While the hyena was busy in the bathroom, Milo did much as Chevy had done; he went over to his bag and extracted his pyjamas which consisted of an old pale grey t-shirt and a pair of mid-blue pyjama pants. After stripping down to birthday suit, which was slender for the most part save for a thin layer of pudge on his tummy, he pulled on his pyjamas and went to claim the bed whose covers had not yet been disturbed by someone sitting on them. As he slithered under the blankets, he was surprised at how warm the sheets were against his fur, far from the refreshing coolness he had expected. Upon closer inspection of the bed, he noticed a cable poking out from under the fitted under-sheet which then trailed along the carpet and behind the bedside table. Feel cosy enough already, he flicked the switch on the wall, deactivating the electric blanket that had been turned on in anticipation of their arrival.

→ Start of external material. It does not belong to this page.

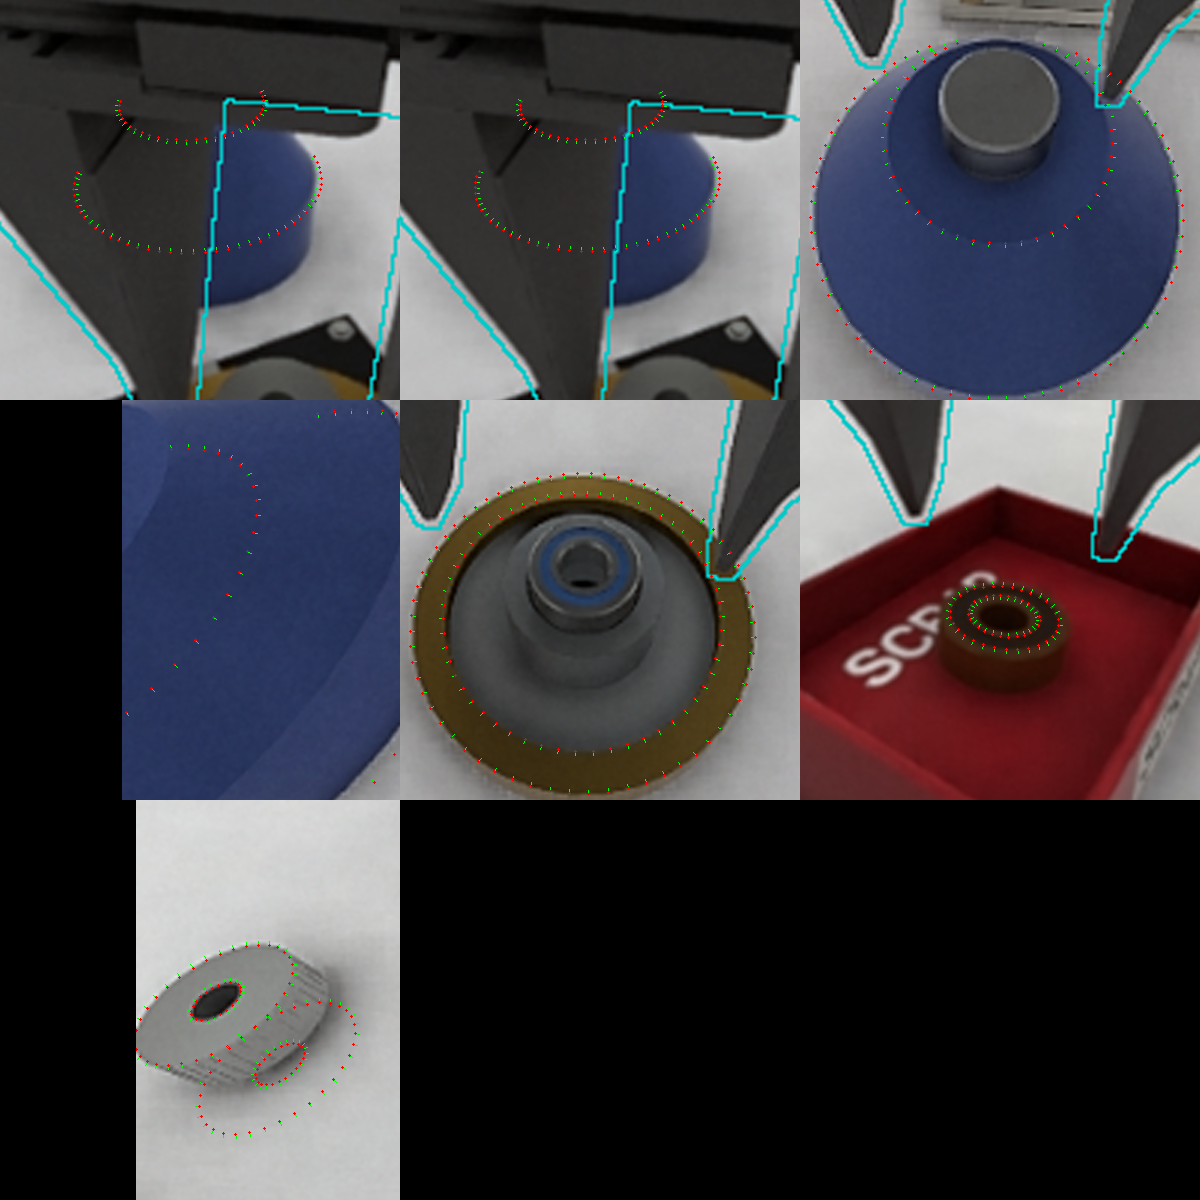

Milo had to wait only a couple more minutes before the hyena emerged from the bathroom, dressed in his own pyjamas of an ill-fitting Chimpz shirt and the form-fitting boxer-briefs he had been wearing throughout that day. "Ooh! Surprisingly toasty!" Chevy exclaimed as he got comfortable in his own bed. Milo chuckled as the hyena reached out to turn off the lights, plunging the room into darkness that was only diluted by the dim light reflected off the steadily-growing layer of pure white snow on the ground outside.

"Good night." The cheetah murmured into the darkness.

"Night." Came the somewhat muffled reply; Chevy had nuzzled deep into his plush pillow. Milo yawned as he shuffled around under his covers, getting into as comfortable position as he could to sleep. He stared sleepily out at the snow that was continuing to fall past the window, the sight of which gradually dimmed as his brain closed down for the day. Eventually his eyelids slid shut, and he joined his best friend in the Land of Nod.